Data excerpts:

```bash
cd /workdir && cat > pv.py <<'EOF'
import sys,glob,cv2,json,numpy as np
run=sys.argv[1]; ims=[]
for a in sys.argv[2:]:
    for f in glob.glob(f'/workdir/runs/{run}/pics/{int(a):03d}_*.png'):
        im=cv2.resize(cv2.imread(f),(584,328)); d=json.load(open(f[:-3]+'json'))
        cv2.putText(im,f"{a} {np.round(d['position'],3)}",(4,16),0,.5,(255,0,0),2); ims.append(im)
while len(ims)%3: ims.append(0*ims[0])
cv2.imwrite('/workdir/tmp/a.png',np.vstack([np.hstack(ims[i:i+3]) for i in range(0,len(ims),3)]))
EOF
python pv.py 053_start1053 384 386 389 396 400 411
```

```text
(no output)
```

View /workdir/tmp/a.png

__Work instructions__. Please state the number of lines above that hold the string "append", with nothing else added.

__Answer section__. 2